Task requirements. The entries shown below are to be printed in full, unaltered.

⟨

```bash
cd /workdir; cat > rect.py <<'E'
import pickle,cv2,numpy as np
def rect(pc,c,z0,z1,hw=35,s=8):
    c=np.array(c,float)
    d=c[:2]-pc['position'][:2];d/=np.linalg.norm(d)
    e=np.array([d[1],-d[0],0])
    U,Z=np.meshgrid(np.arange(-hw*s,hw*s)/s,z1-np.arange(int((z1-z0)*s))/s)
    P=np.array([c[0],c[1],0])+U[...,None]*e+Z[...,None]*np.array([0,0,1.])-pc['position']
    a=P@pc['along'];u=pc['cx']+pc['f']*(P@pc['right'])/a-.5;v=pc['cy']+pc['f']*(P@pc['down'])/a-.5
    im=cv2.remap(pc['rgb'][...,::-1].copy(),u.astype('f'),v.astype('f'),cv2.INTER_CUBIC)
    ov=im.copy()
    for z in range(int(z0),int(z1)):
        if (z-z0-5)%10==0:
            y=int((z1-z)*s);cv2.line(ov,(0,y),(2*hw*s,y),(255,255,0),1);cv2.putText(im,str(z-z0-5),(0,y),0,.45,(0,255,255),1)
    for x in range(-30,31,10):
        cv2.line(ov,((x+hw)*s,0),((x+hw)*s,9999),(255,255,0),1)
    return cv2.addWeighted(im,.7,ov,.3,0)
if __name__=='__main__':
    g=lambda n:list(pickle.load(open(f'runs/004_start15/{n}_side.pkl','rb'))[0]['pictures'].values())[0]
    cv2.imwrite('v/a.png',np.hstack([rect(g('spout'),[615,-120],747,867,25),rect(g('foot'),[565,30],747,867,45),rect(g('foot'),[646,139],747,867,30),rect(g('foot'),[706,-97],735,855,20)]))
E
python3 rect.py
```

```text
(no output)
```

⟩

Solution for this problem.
```bash
cd /workdir; cat > rect.py <<'E'
import pickle,cv2,numpy as np
def rect(pc,c,z0,z1,hw=35,s=8):
    c=np.array(c,float)
    d=c[:2]-pc['position'][:2];d/=np.linalg.norm(d)
    e=np.array([d[1],-d[0],0])
    U,Z=np.meshgrid(np.arange(-hw*s,hw*s)/s,z1-np.arange(int((z1-z0)*s))/s)
    P=np.array([c[0],c[1],0])+U[...,None]*e+Z[...,None]*np.array([0,0,1.])-pc['position']
    a=P@pc['along'];u=pc['cx']+pc['f']*(P@pc['right'])/a-.5;v=pc['cy']+pc['f']*(P@pc['down'])/a-.5
    im=cv2.remap(pc['rgb'][...,::-1].copy(),u.astype('f'),v.astype('f'),cv2.INTER_CUBIC)
    ov=im.copy()
    for z in range(int(z0),int(z1)):
        if (z-z0-5)%10==0:
            y=int((z1-z)*s);cv2.line(ov,(0,y),(2*hw*s,y),(255,255,0),1);cv2.putText(im,str(z-z0-5),(0,y),0,.45,(0,255,255),1)
    for x in range(-30,31,10):
        cv2.line(ov,((x+hw)*s,0),((x+hw)*s,9999),(255,255,0),1)
    return cv2.addWeighted(im,.7,ov,.3,0)
if __name__=='__main__':
    g=lambda n:list(pickle.load(open(f'runs/004_start15/{n}_side.pkl','rb'))[0]['pictures'].values())[0]
    cv2.imwrite('v/a.png',np.hstack([rect(g('spout'),[615,-120],747,867,25),rect(g('foot'),[565,30],747,867,45),rect(g('foot'),[646,139],747,867,30),rect(g('foot'),[706,-97],735,855,20)]))
E
python3 rect.py
```

```text
(no output)
```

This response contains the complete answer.